United Airlines Flight 93 departed this morning, from Newark International Airport (EWR) bound for San Francisco International Airport (SFO). The aircraft type is Boeing 757, confirmation pending. The flight consisted of thirty-eight passengers, two pilots and five crew members, which totaled 45 persons on this flight. Two selectee passengers (Christine Adams and Nicole Miller) were boarded on this flight with no unusual behavior noted per the air carrier personnel and screeners.[61] No cargo was on board this flight. One unit load device (ULD), was on board containing U.S. mail. At 9:42 AM, there was a report of a bomb threat on board this flight. Passengers’ screams were heard in the cabin. At 10:05 AM, the Illinois State Police received a 9-1-1 telephone call from a passenger on that flight, who reported that three hijackers were on board with knives and reportedly made a bomb threat. The three hijackers were reported to be rushing to the cockpit area. At 10:12 AM, the flight crashed near Sommerset, PA. This location is approximately 70-90 miles from Pittsburgh near Route 30.

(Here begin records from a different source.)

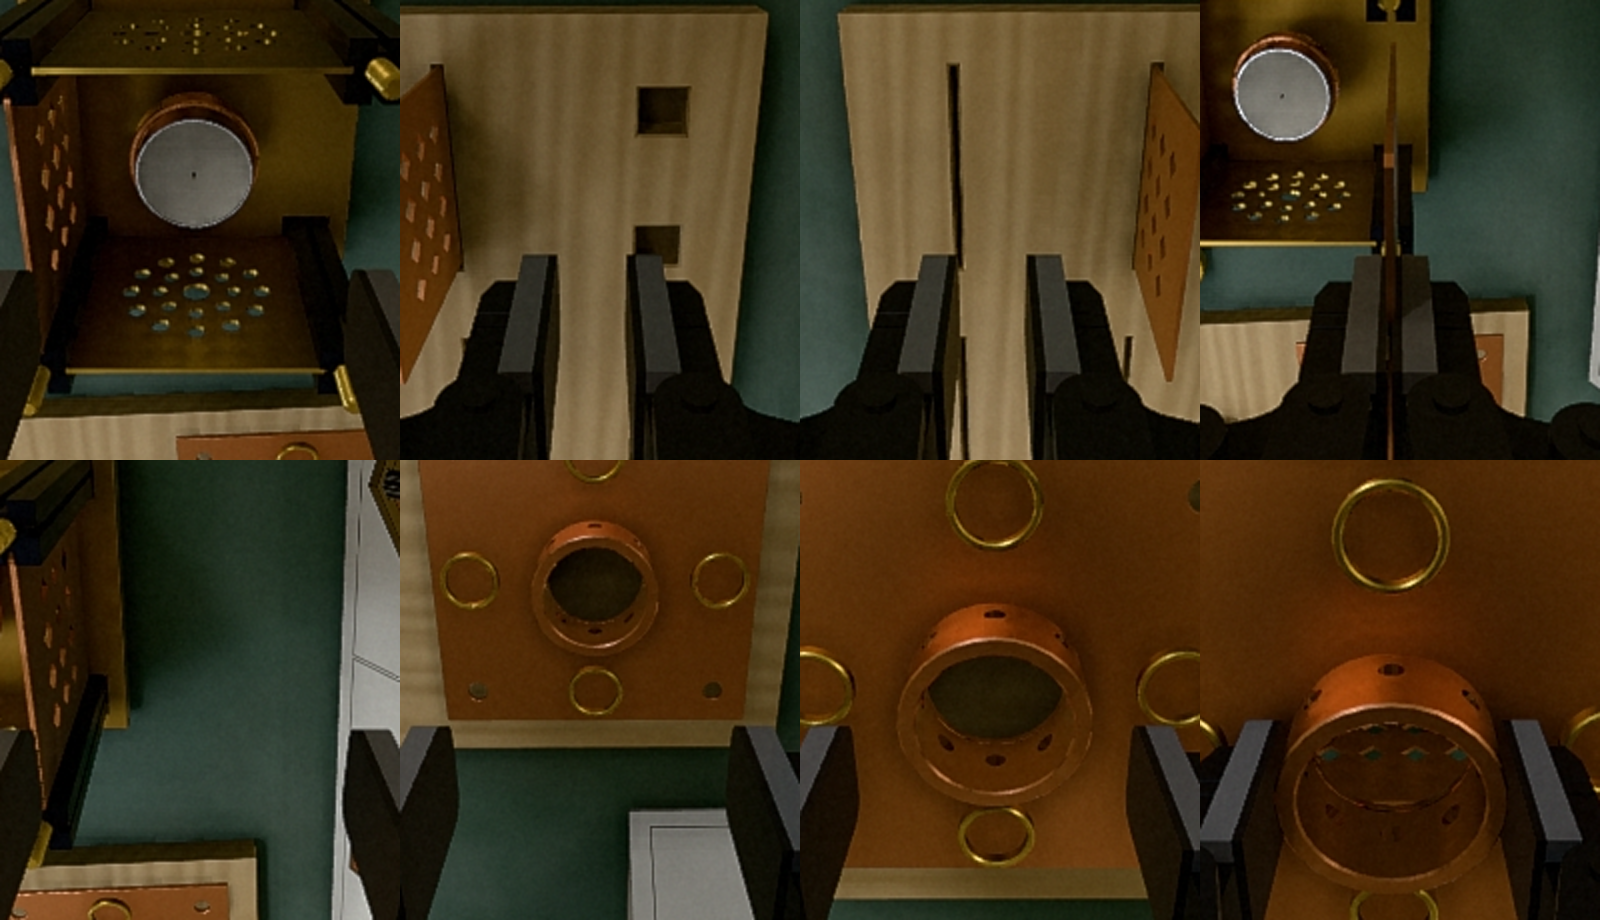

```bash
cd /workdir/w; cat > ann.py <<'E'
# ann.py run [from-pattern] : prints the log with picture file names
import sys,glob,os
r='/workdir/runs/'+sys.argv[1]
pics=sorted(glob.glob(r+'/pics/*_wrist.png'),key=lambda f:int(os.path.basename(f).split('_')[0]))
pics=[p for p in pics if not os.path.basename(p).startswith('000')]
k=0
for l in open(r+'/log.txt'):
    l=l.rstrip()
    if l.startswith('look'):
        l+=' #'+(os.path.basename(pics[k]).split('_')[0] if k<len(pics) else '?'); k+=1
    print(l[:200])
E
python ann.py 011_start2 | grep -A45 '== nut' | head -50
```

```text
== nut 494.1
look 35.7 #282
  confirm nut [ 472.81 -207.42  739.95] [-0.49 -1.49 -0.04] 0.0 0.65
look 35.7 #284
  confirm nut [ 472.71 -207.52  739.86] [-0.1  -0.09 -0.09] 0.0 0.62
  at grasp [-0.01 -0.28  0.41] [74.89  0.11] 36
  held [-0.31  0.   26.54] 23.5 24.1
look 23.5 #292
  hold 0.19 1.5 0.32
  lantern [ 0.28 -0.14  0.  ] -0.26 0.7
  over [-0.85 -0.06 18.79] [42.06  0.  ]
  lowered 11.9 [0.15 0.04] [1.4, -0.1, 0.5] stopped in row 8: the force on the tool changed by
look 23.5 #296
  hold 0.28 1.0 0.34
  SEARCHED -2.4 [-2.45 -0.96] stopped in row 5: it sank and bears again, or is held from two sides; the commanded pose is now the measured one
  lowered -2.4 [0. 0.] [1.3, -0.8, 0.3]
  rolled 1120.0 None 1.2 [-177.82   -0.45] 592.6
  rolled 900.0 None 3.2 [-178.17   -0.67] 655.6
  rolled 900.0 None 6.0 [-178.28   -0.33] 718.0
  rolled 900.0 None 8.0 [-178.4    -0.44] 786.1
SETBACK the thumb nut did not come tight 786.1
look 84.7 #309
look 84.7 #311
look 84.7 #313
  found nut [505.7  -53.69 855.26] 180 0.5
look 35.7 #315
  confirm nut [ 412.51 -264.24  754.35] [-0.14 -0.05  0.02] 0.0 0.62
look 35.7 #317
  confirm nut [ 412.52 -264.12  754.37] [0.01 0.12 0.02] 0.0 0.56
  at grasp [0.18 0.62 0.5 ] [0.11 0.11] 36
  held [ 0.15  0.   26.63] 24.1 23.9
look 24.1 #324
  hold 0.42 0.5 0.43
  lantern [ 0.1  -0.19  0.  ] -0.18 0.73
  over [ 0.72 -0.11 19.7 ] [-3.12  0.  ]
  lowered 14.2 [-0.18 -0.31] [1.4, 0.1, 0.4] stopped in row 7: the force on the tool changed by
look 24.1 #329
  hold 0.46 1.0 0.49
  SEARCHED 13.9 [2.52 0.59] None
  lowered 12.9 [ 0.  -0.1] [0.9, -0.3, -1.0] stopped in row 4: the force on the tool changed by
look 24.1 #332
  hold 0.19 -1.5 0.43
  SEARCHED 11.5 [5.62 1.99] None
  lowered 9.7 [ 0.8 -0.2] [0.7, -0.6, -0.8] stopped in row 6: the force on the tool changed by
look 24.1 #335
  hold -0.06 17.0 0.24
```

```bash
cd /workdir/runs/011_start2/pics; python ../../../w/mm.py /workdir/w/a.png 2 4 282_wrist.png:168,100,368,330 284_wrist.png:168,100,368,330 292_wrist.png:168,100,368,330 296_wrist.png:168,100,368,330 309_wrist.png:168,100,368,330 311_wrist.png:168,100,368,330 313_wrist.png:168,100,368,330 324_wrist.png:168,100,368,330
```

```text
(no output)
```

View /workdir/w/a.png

United Airlines Flight 175, departed from Boston-Logan International Airport (BOS), bound for Los Angeles International Airport (LAX). This aircraft type was a Boeing 767. There were no selectee passengers on this flight. The flight consisted of nine crew members and forty-seven passengers, which totaled fifty-six persons on this flight. At 9:30 AM, radar contact with FAA air traffic control was lost. At 9:45 AM, United Airlines reported that one flight attendant was stabbed and two crew members were killed. This flight crashed into the second World Trade Center Tower.

Page 2

American Airlines Flight 77, departed Washington-Dulles International Airport (IAD), destined for Los Angeles International Airport (LAX). This flight departed Gate D26 of the IAD mid-field terminal at 8:09 a.m., and was airborne at 8:21 AM. The aircraft type was a Boeing 757. Number of selectee passengers is unknown at this time; ramp personnel noticed two selectees checked bags on the ramp. One non-selectee passenger did not board due to confusion of gate location. This flight consisted of fifty-eight passengers and six flight crew members, which totaled sixty-four persons on this flight. There was no cargo being transported on this aircraft. There were a total of thirty-five checked bags. It is presumed that this flight crashed into the Pentagon located in Washington, DC at approximately 10:00 AM.

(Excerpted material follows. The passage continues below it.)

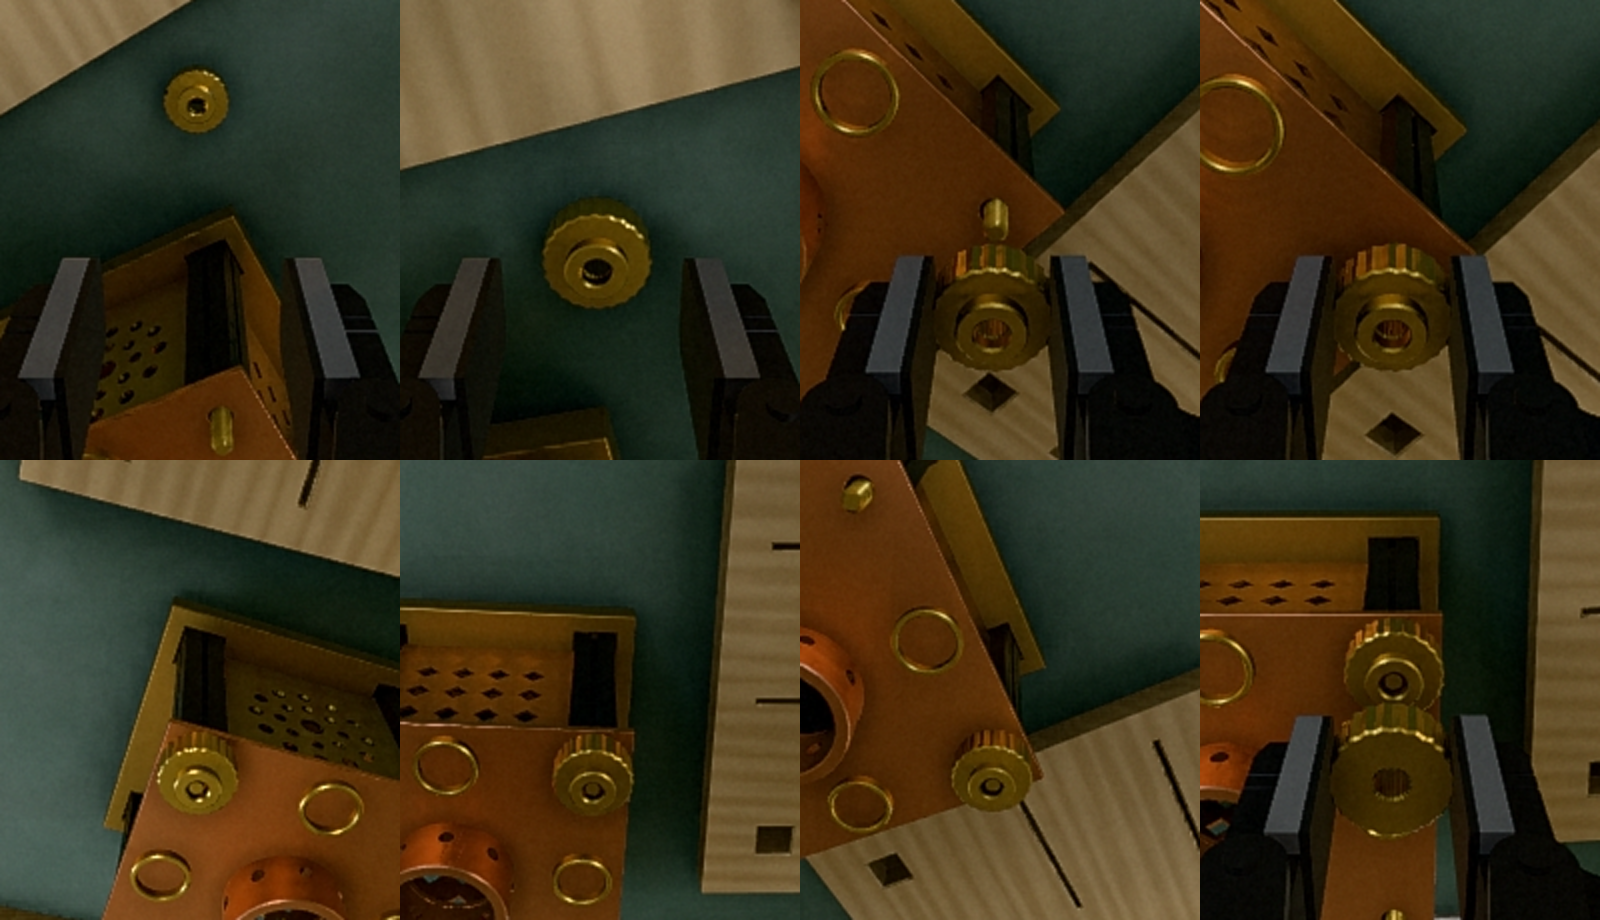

Additional information is continuously being gathered on each of the four incidents described above.

911/01 5:31 PM

[end quote]

Lewin founded Akamai while he was an MIT graduate student. He founded the firm in 1998 with MIT mathematics professor Frank Thomas Leighton. After 9/11, Akamai provided "free of charge" its web services to numerous government agencies that had problems handling spikes in Internet traffic. It is not known whether the information Doxer offered the Israelis included the list of government agencies receiving the post-9/11 free web services and what those services entailed. Nor has the FBI indicated whether e-mail, confidential or otherwise, sent to government agencies by witnesses to the events of 9/11 was retained by Akamai.

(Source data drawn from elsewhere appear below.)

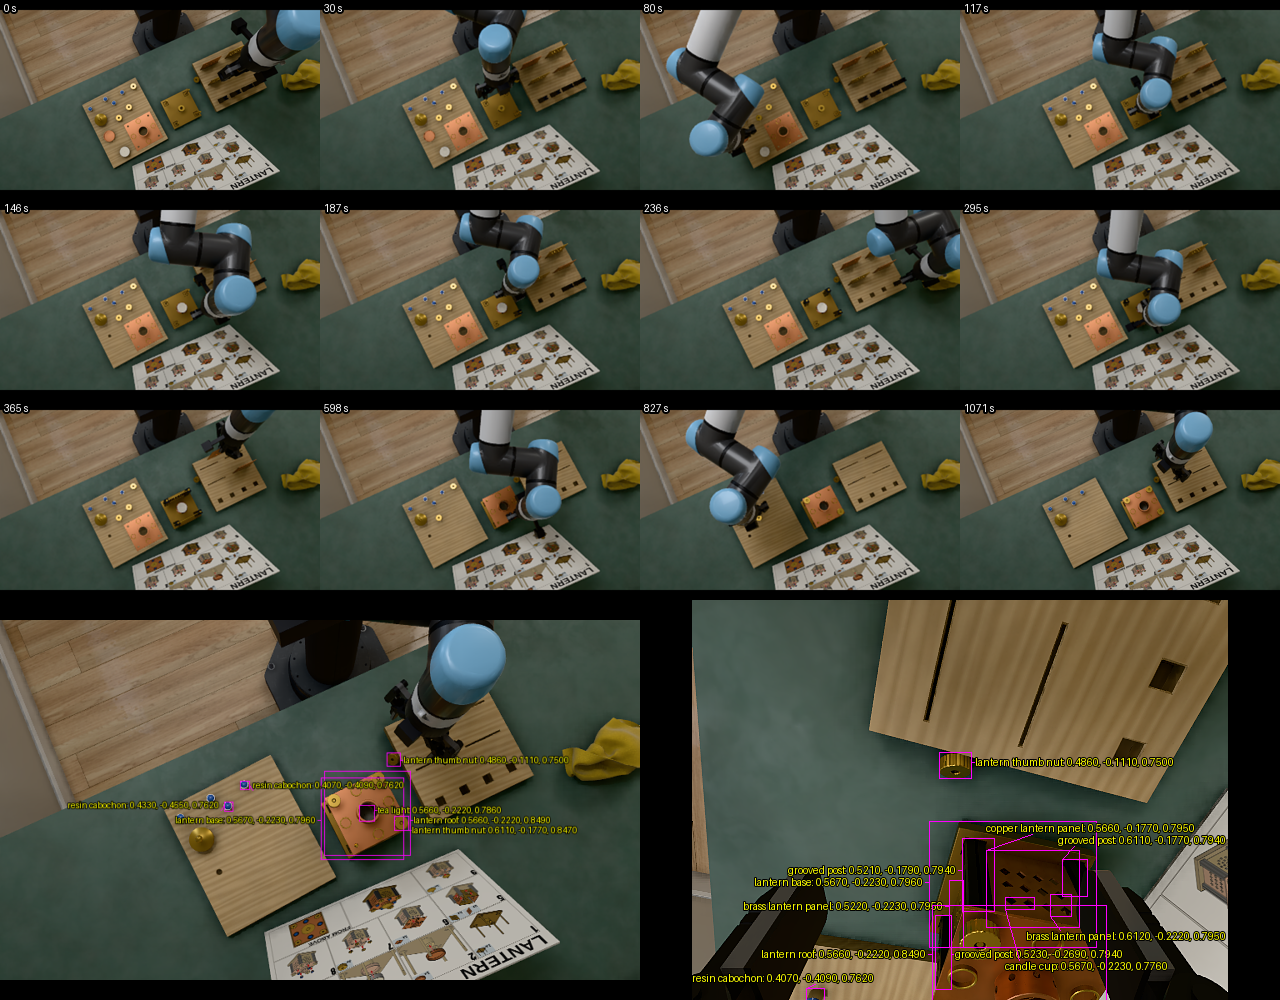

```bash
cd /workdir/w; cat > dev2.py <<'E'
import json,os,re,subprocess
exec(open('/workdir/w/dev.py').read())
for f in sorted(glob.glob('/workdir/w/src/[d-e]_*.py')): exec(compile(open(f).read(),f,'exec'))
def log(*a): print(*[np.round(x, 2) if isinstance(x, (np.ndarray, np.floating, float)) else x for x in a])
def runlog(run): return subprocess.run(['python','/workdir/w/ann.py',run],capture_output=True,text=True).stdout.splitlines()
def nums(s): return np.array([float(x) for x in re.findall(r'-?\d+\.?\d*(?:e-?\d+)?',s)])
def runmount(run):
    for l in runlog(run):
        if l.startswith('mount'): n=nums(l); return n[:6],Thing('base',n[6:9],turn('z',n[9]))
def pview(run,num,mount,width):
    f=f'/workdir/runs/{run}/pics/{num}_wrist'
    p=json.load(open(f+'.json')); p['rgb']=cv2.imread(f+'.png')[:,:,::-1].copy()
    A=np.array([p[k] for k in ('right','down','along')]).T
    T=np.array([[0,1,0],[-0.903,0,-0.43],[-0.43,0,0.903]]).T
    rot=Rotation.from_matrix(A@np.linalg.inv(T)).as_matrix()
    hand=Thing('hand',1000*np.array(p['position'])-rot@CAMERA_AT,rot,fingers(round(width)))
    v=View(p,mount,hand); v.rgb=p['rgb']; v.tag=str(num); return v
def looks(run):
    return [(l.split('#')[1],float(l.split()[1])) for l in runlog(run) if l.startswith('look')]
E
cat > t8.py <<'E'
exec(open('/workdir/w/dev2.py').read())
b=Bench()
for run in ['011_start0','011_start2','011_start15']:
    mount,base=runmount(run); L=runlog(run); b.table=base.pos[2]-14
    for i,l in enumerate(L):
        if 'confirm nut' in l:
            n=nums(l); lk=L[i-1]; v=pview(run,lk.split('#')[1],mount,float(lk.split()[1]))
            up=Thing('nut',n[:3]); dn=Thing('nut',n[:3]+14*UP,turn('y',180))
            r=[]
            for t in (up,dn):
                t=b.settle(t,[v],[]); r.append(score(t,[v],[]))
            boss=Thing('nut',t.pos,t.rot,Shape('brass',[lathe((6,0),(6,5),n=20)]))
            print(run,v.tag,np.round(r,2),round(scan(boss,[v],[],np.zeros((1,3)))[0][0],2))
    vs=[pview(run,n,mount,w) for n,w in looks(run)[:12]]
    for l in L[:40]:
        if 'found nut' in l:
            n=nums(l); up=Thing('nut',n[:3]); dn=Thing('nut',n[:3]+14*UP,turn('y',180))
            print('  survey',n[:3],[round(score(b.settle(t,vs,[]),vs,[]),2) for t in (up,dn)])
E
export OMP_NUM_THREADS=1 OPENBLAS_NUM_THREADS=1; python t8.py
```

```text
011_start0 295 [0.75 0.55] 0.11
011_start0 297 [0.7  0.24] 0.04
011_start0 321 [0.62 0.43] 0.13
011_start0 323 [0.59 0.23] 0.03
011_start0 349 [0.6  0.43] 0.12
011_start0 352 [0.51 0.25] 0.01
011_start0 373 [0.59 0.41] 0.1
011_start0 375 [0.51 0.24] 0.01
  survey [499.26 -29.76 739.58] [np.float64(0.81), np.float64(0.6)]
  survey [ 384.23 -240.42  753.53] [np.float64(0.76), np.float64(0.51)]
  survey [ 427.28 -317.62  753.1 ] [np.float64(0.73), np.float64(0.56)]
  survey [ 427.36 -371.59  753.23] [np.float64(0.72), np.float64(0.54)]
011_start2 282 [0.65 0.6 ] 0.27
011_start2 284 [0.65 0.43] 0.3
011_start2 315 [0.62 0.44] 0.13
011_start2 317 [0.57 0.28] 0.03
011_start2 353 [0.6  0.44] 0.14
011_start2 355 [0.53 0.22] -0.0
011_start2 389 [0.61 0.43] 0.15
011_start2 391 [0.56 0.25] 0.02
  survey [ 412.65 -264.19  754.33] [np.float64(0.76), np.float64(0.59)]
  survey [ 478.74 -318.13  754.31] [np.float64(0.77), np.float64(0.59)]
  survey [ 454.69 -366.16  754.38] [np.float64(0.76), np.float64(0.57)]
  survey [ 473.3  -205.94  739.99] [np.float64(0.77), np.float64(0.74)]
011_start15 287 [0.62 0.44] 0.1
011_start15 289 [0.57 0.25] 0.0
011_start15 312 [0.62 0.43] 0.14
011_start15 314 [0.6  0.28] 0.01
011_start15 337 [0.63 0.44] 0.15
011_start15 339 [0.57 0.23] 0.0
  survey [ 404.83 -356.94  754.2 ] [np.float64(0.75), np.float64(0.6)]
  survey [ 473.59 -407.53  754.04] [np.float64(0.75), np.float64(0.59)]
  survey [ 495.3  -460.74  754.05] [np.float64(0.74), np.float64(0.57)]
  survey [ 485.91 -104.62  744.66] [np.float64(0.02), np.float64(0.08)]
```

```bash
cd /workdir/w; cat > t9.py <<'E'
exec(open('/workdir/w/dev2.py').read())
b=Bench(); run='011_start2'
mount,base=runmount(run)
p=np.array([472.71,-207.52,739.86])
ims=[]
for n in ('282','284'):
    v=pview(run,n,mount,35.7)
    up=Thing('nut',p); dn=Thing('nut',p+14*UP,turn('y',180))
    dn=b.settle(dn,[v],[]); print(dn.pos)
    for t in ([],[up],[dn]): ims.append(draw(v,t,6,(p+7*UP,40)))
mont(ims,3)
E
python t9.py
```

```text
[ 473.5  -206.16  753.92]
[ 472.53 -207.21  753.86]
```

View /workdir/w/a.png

In 2006, retired Army Colonel Fran Trentley, the chief information officer for the White House Communications Agency and who supported Presidential travel missions, joined Akamai as Director of Operations and Delivery for the firm's public sector business services.

In 2006, Akamai established a Network Operations Command Center in Reston, Virginia that monitors global Internet traffic for U.S. government agencies. Akamai has contracts with Federal Emergency Management Agency, the U.S. Centers for Disease Control and Prevention, the U.S. Department of Defense, the U.S. Department of Labor, the National Oceanic and Atmospheric Administration, the U.S. Food and Drug Administration, the U.S. Citizenship and Immigrations Services, the Transportation Security Administration, the Hawaii Federal Health Care Network, the Whitehouse.gov website, and the U.S. Geological Survey's Earthquake Hazards Program.